Gerry Duvall: A Life of Nursing and Nurturing
There is a Duvall, Ohio. Gerry Duvall was not born there. He was born on his family’s farm when the Great Depression was still a reality. Making a living on the farm was a daily struggle. Weary of farming, his grandmother bought a double house thirty miles away in Shady Side, Ohio. The family moved “to town.” Shadyside, Ohio can be described as “stuck in time.” There were about 4000 people then and about 4000 people now. The town was then 100% white European and is now 99%. High School football was the excitement. Things have not changed.
Gerry was a good student, mild mannered and serious. He knew that there was something “different” about him from early on. He kept his head down but knew he would not follow his father into the coal mine. He attended Community College and discovered an interest in health care. A job as an orderly introduced him to nursing. Few men were in the field but a nurse from his work told him that the St. Francis School of Nursing in Columbus had about 12 guys. That, with low tuition and a draft notice, sealed Gerry’s educational fate.
Knowing that he would be drafted after graduation, Gerry joined the army student nurse program. St. Francis was a three year diploma school of nursing; even today the three year programs are regarded as outstanding. Gerry graduated summa cum laude and put on a uniform. Basic training in Ft. Sam Houston and Operating Nurse program at Ft. Benning led him to Vietnam. Why O.R. nursing? Gerry explains his natural tendency to like rules and procedures and especially, “The nurse is in charge in the operating room.”
Asked how he felt about the protests against the war, he recounts that it did not affect him. He was raised in a patriotic family and was driven by a passion to be the best Operating Room Nurse he could be and care for our war wounded. In November, 1968, ten months after the Tet Offensive, Gerry arrived at the 95th Evacuation Hospital in DaNang, a coastal area on the South China Sea. Despite the slogan, “Hell’s Half-Acre Revisited,” Gerry denies ever being frightened. He laughs, “Only one nurse was killed during action in Vietnam.” When the bombing got too close, off-duty personnel had to sleep in corrugated metal tunnels. Gerry describes the tunnels as miserably uncomfortable and emphasizes that he preferred to stay on duty. He laughs about one 84 hour shift over Easter weekend 1968.
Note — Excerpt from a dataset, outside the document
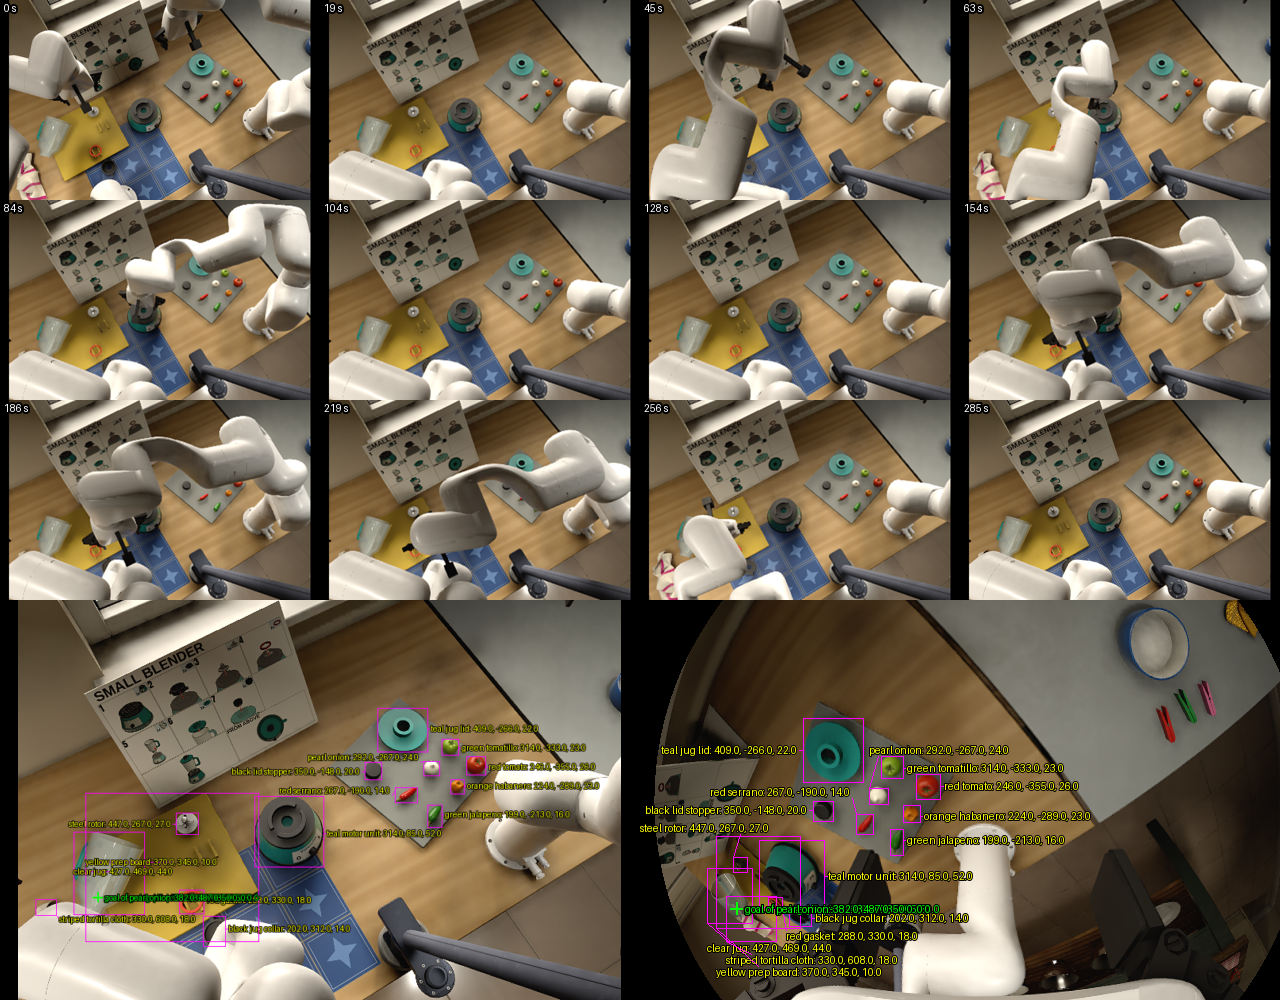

The 95th Evac Hospital cared for our wounded, Vietnamese wounded, and civilian wounded. The physicians, nurses, medics, and other healthcare providers gave care to all. He relates a fondness for the Vietnamese who worked with them and expresses concern for what must have happened to them after our withdrawal. He reports little discrimination against gays. ”We were family. All of us. We worked, lived, and played together.” Gerry says that it broke his heart to leave when his tour was up. Even today, it takes very little encouragement for Gerry to show slides of the team and procedures they worked on. This experience was written in blood.
Following his tour in Vietnam, Gerry was stationed at Tripler Army Medical Center in Honolulu, Hawaii where he met Dr. Gary Colangelo. They have been together since that time, settling in the DC/Baltimore area where Gerry ruled an OR at Walter Reed Army Medical Center for the next 35 years. Gerry’s Vietnam experience made him dread war injuries. The last third of his working life saw more and more horrific battle wounds as we took up arms against Iraq and Afghanistan. His usually equanimity disappears and shaking his head, solemnly asks, “Will it never end?”
In the mid-1990s, a respite developed: Rehoboth Beach. Gerry and Gary bought a town house on the second beach block in 1997 which they rented in the summer and used in the winter. Preparing for retirement, they built their dream house in Kinsale Glen. The house, open and spacious, backs up to wooded state lands. Gerry, a self-described homebody, finds his inspiration sitting on their deck or porch.
Some years ago, Gerry developed Type I Diabetes, which is generally known as Juvenile Diabetes. Late onset Diabetes I is unusual and requires assiduous management, including an insulin pump. Mystery solved recently when the Department of the Army contacted Gerry to admit to extreme use of Agent Orange in the coastal South China Sea close to DaNang. Agent Orange is implicated in late onset Diabetes I. Gerry and Vietnam are inextricably bound.
Asked what he wanted his legacy to be, he answers easily. “I want to be remembered as a decent person who helped not hurt others throughout my life.”
Knowing Gerry as I know him, he is already living his legacy.